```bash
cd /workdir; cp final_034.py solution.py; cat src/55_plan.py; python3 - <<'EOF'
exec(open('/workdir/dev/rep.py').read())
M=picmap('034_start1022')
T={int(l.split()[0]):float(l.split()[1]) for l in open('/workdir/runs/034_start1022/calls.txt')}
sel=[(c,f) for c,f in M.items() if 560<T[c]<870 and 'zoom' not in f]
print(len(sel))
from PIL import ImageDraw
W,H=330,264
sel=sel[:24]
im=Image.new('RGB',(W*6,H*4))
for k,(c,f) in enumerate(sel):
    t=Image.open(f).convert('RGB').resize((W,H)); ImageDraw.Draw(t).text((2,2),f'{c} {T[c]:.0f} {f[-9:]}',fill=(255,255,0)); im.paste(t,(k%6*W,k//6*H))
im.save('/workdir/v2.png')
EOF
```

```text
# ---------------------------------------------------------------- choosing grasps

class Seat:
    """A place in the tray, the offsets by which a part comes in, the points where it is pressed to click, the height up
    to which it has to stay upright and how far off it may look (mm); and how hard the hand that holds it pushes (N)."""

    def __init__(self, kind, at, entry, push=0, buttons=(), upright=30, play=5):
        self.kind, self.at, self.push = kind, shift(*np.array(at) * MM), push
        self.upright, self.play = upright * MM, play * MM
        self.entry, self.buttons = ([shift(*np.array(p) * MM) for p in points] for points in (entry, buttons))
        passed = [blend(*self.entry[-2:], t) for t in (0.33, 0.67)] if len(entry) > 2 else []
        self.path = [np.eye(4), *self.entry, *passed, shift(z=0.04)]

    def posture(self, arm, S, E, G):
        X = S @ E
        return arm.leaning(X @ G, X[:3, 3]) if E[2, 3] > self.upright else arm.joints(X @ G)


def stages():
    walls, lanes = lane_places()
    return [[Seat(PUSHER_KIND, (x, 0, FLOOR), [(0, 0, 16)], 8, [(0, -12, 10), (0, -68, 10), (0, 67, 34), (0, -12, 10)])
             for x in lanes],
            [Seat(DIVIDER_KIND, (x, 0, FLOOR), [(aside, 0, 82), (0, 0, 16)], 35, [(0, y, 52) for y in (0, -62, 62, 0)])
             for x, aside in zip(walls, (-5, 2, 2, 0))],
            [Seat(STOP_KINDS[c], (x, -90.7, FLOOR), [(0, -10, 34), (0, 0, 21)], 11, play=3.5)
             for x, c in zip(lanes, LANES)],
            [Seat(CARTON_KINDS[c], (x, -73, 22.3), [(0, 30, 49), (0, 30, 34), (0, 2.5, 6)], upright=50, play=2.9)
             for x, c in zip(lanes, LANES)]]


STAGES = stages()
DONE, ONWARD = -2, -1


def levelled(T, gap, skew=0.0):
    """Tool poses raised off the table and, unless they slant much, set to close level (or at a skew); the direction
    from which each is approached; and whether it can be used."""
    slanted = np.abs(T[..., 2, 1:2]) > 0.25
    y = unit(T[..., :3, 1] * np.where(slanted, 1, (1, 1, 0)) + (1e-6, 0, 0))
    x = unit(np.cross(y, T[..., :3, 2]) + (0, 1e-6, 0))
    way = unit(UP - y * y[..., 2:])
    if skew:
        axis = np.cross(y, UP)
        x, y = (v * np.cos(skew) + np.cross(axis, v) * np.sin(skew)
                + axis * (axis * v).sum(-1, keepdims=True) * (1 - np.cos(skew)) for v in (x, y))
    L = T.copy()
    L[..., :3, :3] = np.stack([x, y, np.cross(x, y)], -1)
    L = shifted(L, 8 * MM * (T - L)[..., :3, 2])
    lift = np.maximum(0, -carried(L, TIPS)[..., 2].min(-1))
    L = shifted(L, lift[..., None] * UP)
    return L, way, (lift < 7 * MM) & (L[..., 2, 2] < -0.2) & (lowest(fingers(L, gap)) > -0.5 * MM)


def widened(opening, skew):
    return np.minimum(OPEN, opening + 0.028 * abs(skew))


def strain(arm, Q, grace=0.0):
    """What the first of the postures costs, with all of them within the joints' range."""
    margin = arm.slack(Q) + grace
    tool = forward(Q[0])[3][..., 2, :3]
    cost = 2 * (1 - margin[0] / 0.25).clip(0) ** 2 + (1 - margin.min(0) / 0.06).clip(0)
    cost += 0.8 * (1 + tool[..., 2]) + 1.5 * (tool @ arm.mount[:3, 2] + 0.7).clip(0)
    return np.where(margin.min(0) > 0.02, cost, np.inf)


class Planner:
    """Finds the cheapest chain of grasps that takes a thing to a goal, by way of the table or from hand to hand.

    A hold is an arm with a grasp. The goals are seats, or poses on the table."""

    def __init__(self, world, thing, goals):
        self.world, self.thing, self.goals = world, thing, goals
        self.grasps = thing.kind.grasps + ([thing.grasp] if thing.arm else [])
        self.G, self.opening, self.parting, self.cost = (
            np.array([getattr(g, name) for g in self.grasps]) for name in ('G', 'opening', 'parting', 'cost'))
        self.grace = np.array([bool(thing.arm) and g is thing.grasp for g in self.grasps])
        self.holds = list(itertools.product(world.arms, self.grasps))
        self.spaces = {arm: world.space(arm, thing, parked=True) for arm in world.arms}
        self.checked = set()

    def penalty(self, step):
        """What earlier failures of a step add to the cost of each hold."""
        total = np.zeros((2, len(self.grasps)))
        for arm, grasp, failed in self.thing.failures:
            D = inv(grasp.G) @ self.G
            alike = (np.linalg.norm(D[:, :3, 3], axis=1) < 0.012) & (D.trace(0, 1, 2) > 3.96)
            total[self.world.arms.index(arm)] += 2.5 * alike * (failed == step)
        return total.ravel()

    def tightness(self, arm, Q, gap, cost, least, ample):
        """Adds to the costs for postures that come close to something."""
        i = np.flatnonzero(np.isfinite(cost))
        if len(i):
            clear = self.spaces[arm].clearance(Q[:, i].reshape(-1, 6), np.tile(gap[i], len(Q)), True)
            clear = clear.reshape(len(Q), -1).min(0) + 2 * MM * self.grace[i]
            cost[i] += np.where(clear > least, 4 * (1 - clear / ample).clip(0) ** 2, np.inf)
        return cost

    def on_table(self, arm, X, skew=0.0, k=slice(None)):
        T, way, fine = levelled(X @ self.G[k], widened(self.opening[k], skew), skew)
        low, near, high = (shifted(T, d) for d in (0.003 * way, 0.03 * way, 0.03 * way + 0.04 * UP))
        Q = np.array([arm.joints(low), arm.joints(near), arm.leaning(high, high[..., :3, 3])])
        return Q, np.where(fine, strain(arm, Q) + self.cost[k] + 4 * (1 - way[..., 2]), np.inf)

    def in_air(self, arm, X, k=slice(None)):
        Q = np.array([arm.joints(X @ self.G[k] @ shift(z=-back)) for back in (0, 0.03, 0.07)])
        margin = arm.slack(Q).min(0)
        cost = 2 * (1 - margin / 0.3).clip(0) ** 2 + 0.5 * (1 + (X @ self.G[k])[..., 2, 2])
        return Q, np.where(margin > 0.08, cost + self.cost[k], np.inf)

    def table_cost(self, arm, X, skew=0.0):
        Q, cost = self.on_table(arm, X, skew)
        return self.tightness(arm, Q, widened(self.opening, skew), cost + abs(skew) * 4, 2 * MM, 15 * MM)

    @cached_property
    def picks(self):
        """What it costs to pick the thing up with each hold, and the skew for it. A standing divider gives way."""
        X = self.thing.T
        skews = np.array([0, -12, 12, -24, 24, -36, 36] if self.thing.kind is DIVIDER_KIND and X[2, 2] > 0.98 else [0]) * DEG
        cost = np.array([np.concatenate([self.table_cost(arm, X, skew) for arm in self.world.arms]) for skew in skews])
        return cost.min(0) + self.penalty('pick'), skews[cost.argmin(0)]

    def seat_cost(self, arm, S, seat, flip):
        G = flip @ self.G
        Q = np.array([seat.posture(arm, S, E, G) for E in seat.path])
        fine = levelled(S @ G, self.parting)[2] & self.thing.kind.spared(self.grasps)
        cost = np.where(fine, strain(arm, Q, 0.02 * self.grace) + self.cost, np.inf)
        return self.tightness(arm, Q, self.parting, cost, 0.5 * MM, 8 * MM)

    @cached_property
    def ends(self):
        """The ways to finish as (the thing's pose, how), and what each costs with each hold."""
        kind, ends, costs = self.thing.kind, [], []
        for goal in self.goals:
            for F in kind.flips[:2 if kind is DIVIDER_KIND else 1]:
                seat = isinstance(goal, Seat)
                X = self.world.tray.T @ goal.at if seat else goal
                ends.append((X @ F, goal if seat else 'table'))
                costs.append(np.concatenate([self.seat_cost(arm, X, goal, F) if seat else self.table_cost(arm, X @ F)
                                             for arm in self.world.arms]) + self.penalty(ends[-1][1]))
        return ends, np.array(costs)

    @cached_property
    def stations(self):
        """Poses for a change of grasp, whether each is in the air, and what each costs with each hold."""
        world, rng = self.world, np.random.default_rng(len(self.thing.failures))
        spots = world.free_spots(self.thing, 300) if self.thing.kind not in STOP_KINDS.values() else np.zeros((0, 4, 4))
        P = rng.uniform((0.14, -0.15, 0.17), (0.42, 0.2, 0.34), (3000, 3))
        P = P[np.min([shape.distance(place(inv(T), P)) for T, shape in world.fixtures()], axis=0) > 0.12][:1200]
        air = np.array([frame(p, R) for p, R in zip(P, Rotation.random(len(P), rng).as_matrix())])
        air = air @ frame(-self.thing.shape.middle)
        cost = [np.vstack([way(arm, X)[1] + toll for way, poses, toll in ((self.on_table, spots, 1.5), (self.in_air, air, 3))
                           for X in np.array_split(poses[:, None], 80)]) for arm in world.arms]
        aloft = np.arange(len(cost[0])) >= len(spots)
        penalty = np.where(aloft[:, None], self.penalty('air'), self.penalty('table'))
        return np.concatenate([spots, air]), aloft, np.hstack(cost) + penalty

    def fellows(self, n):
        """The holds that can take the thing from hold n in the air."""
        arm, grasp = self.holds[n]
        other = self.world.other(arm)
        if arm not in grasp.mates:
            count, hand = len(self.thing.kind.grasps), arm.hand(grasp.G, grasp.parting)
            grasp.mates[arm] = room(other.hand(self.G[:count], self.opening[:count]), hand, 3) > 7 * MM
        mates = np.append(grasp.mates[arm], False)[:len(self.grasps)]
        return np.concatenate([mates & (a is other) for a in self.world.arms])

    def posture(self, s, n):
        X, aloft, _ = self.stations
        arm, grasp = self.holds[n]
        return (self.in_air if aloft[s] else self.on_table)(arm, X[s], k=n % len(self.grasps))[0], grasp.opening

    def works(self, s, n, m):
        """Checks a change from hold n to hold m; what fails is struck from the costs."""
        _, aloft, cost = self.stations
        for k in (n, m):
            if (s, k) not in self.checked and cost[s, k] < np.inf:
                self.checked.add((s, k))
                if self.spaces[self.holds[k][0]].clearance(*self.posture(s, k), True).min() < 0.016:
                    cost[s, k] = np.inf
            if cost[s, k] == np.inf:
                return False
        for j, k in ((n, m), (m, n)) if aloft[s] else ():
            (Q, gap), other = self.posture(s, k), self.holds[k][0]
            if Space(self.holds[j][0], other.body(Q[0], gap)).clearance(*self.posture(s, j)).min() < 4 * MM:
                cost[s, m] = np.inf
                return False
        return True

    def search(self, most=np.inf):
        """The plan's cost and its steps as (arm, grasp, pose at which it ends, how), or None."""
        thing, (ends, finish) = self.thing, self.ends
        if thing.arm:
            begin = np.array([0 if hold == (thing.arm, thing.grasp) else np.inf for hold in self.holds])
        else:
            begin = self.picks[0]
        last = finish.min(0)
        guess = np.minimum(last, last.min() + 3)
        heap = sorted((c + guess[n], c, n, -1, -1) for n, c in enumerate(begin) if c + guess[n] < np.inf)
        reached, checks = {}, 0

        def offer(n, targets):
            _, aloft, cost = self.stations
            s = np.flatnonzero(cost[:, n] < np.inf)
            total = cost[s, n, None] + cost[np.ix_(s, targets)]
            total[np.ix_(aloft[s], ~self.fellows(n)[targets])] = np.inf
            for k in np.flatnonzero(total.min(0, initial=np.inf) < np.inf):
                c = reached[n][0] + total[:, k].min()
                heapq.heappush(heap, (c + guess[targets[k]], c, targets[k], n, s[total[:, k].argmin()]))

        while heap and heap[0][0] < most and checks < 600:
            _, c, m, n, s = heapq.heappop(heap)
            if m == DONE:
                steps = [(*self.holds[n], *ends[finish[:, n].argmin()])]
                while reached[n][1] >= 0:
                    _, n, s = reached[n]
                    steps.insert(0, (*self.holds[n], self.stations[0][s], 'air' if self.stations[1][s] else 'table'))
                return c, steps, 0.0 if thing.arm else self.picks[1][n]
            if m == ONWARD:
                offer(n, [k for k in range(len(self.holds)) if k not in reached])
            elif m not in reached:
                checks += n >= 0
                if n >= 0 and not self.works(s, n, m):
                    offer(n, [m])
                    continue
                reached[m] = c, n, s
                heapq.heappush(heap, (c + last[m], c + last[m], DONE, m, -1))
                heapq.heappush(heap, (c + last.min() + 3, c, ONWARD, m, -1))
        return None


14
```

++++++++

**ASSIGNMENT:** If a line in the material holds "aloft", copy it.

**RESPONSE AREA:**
        aloft = np.arange(len(cost[0])) >= len(spots)
        penalty = np.where(aloft[:, None], self.penalty('air'), self.penalty('table'))
        return np.concatenate([spots, air]), aloft, np.hstack(cost) + penalty
        X, aloft, _ = self.stations
        return (self.in_air if aloft[s] else self.on_table)(arm, X[s], k=n % len(self.grasps))[0], grasp.opening
        _, aloft, cost = self.stations
        for j, k in ((n, m), (m, n)) if aloft[s] else ():
            _, aloft, cost = self.stations
            total[np.ix_(aloft[s], ~self.fellows(n)[targets])] = np.inf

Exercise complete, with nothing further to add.